Un intento de épica vida.
Victor Frankenstein se sentía un ser poderoso con una fuerza descomunal que llameaba en su interior, indómita, sentía la necesidad de gritar, rugir como una bestia.
Él era un ser divino, calificado como tal por sí mismo.
Había infundido un hálito de vida a un cuerpo condenado a la putrefacción hacía tan solo unas horas.
Frankenstein, así bautizado por su padre creador y dador de vida, dádiva dorada de su saliva, volvía a la vida tal y como se fue de ella: con estertores espasmódicos causados por las plateadas corrientes eléctricas sustraídas a la mismísima naturaleza.
La tormenta le transmitía un tormento sinigual, los rayos despertaban cada una de sus células del largo letargo al que habían sido expuestas.

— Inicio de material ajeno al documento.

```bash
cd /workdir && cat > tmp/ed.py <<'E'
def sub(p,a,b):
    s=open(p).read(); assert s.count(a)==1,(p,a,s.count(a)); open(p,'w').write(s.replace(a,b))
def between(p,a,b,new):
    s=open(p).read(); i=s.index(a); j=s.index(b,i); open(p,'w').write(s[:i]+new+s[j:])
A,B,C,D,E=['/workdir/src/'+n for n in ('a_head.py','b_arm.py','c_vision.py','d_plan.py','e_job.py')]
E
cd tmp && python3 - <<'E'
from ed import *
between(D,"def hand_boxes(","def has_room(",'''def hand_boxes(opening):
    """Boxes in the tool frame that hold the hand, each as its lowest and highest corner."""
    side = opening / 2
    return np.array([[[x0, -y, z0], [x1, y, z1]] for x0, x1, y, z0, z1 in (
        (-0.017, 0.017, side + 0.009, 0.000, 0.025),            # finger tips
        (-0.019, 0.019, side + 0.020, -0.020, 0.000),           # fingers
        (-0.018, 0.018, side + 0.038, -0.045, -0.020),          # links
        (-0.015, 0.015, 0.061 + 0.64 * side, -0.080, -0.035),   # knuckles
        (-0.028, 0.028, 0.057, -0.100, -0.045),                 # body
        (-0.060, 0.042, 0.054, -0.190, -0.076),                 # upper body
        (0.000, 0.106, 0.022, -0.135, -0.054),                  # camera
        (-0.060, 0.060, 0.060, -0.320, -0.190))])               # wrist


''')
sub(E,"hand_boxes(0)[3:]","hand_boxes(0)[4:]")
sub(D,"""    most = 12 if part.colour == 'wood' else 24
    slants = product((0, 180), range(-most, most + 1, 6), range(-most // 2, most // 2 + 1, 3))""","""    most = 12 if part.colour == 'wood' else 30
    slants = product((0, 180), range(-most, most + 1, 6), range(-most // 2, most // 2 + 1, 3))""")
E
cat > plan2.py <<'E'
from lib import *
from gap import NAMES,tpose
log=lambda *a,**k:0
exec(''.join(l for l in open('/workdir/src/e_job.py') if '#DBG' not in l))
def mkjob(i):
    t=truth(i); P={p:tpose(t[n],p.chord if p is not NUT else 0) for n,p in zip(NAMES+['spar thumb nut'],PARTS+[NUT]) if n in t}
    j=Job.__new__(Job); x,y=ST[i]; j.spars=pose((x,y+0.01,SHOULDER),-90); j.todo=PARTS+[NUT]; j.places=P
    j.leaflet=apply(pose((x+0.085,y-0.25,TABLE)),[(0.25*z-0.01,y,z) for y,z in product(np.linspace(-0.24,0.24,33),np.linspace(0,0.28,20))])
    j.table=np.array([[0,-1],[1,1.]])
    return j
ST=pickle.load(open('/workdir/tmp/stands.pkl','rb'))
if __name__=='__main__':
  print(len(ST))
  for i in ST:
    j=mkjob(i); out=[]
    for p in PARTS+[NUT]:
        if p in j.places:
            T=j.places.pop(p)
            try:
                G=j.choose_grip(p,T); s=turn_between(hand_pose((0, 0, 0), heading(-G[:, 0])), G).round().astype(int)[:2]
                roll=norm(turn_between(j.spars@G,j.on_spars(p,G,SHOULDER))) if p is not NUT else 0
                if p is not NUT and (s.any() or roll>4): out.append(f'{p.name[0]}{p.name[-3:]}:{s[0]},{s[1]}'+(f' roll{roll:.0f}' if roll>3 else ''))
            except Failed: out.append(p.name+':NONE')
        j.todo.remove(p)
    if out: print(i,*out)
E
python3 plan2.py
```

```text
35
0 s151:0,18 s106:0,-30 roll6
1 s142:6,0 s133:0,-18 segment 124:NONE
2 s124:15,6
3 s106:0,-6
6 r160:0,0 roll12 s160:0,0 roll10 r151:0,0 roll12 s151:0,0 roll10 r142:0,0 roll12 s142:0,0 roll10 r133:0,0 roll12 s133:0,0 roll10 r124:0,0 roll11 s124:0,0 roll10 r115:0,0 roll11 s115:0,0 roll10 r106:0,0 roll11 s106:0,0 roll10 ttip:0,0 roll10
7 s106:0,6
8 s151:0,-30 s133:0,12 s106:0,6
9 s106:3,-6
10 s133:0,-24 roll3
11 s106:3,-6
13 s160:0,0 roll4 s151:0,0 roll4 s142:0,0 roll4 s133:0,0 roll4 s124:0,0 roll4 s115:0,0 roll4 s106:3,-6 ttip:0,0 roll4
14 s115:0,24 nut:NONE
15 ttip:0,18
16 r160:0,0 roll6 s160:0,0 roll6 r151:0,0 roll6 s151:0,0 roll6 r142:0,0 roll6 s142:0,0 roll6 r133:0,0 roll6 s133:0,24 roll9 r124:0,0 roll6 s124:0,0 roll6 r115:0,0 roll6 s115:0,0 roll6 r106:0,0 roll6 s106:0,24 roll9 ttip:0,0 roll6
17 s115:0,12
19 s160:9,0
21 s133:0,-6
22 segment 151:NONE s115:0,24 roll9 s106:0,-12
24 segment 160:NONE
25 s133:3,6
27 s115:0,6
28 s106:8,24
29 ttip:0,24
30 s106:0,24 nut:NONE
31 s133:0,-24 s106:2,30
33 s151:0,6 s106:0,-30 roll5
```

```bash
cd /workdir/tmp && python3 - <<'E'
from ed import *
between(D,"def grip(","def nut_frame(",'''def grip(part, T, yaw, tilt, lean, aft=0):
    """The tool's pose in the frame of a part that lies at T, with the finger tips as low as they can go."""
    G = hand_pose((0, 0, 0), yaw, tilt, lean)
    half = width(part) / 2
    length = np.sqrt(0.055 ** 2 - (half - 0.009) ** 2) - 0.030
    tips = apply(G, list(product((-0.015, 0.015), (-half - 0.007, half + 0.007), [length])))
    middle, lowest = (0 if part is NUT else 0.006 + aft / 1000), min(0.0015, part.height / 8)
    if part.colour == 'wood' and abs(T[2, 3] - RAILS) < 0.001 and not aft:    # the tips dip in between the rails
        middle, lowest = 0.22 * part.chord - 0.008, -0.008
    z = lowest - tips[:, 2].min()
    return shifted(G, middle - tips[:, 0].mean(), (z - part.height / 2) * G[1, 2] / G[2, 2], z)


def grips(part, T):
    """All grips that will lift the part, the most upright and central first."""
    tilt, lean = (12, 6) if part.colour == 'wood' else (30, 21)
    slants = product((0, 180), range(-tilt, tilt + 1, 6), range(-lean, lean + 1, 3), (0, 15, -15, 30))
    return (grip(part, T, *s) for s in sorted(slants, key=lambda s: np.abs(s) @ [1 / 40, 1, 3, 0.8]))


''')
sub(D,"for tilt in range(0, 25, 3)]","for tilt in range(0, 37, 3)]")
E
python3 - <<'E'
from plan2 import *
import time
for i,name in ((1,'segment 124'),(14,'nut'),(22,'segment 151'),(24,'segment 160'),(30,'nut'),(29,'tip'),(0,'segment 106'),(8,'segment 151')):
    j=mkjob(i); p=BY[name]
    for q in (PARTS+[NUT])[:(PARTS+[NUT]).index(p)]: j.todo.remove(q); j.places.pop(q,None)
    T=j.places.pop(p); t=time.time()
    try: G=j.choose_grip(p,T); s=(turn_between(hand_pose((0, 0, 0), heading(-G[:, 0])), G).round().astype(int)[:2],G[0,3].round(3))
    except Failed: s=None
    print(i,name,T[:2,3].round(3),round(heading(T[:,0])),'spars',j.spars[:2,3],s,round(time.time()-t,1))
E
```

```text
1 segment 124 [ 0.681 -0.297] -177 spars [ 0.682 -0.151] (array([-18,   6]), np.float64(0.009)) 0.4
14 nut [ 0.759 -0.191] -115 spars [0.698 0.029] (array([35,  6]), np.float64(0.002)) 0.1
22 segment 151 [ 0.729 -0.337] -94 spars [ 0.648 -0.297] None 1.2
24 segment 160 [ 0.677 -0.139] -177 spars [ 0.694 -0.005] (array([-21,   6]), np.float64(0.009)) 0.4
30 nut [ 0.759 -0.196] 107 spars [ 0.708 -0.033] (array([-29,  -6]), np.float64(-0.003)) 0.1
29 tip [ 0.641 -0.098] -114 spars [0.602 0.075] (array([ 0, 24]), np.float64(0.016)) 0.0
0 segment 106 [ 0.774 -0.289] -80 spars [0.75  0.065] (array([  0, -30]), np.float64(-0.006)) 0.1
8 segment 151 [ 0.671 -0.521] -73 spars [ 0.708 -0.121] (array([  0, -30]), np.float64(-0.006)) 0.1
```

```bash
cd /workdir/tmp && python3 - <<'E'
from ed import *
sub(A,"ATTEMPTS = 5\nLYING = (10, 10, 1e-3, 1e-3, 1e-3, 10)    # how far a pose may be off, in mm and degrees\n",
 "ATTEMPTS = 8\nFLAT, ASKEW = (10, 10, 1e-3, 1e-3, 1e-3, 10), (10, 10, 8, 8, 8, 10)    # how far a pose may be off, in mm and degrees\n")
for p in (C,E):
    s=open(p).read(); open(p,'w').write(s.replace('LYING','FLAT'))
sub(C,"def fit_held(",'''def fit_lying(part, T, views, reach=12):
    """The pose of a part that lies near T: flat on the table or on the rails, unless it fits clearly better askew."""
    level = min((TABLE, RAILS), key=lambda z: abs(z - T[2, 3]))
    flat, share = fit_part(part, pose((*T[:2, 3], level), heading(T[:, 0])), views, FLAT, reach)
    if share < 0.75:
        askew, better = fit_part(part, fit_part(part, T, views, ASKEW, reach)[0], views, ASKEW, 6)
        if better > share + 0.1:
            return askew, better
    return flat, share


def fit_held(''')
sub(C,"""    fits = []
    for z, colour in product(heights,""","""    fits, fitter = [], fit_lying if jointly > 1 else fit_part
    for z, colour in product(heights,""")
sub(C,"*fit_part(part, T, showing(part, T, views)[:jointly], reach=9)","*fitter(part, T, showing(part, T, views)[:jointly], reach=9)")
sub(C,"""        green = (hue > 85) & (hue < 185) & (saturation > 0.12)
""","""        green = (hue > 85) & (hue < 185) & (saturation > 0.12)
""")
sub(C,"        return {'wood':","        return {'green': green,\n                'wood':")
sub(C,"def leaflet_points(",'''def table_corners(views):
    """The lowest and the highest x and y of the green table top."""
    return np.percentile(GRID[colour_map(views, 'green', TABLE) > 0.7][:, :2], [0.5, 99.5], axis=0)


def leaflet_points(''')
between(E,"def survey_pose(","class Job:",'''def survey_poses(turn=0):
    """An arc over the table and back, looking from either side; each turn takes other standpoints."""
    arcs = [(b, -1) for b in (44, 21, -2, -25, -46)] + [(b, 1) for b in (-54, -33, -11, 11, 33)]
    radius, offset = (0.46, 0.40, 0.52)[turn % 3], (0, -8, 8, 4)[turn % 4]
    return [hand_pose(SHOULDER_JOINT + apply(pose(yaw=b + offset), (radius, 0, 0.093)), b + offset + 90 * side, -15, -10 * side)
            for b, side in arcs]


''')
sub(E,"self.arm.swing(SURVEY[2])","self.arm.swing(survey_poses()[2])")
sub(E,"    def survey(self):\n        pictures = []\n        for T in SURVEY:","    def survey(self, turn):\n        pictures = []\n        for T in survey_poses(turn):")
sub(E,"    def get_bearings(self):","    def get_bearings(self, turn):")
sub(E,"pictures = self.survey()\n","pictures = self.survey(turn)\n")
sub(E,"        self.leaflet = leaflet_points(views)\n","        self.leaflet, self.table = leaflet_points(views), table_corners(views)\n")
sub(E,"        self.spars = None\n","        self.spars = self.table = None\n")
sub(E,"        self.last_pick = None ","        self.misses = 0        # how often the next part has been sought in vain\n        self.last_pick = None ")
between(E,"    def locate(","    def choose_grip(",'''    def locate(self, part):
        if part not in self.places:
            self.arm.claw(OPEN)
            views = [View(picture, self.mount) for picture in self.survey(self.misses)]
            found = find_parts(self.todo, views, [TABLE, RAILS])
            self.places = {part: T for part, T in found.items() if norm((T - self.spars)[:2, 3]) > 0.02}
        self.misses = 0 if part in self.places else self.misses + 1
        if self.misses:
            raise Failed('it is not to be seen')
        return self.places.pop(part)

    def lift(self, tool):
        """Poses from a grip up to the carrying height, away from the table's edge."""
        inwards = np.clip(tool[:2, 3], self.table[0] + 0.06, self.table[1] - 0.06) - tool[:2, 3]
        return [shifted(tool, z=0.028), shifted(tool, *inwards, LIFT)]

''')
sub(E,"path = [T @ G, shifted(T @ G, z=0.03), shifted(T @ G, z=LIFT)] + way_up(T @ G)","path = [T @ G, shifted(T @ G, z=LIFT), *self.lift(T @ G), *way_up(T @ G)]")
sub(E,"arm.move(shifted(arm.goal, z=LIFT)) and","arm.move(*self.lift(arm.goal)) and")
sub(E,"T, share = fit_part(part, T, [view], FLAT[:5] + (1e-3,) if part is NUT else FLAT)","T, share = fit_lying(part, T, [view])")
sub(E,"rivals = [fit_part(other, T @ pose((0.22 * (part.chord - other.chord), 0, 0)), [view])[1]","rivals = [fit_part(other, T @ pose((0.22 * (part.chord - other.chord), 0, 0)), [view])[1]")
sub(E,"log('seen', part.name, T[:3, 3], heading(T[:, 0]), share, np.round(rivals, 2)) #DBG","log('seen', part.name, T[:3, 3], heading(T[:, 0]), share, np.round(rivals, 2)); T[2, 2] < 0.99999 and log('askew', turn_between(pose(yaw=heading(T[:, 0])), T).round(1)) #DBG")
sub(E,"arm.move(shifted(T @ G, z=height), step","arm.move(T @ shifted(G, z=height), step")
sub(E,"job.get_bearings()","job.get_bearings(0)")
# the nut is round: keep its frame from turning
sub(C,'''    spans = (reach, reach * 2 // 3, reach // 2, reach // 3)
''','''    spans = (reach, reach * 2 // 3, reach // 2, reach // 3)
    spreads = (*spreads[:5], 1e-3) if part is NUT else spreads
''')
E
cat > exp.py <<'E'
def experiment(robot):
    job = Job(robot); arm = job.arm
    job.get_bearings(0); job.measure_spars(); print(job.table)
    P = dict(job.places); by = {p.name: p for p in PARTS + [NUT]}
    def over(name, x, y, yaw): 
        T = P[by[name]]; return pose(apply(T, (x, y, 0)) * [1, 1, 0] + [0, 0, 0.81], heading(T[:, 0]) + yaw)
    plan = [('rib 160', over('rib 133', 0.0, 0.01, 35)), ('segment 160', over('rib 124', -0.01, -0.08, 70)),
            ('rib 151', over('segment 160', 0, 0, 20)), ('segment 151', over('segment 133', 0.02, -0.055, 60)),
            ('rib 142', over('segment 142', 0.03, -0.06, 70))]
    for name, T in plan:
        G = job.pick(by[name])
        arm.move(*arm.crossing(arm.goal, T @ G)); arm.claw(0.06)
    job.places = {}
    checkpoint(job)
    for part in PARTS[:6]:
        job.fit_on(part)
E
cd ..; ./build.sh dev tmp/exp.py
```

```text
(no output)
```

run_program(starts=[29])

Frankenstein admiró sus manos que hormigueaban y murmuraban secretos a su mente.
Cuando, ¡oh, crudo sino!
Su mano recobró su antigua vida, recuperó las directrices de su dueño anterior y se dispuso a estrangular al extraño que la intentaba someter a su voluntad.
No era la única que se había rebelado, también la izquierda se había desatado de las órdenes del cerebro de Frankie.
Ambas redoblaron su hormigueo, buscando despertar el resto del cuerpo.
Todos y cada uno de los órganos lo sabían:
¡Ese cerebro no era su gobernante! ¡Maldita sea!
La rebelión acababa de iniciarse.
Las manos siguieron con su danza macabra: llevaban al borde de la inconsciencia a la víctima, aflojando a su presa sólo para dejar que recuperase unos instantes el aire y sintiese sus pulmones ardiendo, quemazón en la garganta e incendio en el pecho.
Así una y otra vez.
Bailaban con la Muerte que acechaba y reclamaba recuperar lo que se le había arrebatado.
El fin de la No Vida estaba tan próximo que se podía respirar de los ojos de Victor, que emanaban efluvios indescriptibles.
El joven doctor no podía creerlo: su primogénito abocado al fracaso.
Observó como en una última sacudida se despidió de la vida, tan breve, tan fugaz, que ni le había dado tiempo a saborearla.
Victor se despidió por segunda vez de su hermano, Stephen, al que la esclerosis lateral amiotrófica le había arrebatado sus sueños de astronauta a los tiernos 17 años.
En el lecho de su muerte le prometió que le daría una nueva forma de cumplir su sueño...
Lágrimas amargas recorrieron su rostro y cayeron por última vez sobre sus labios, inertes e inexpresivos.
<< Sin duda hallaré la forma y la fórmula.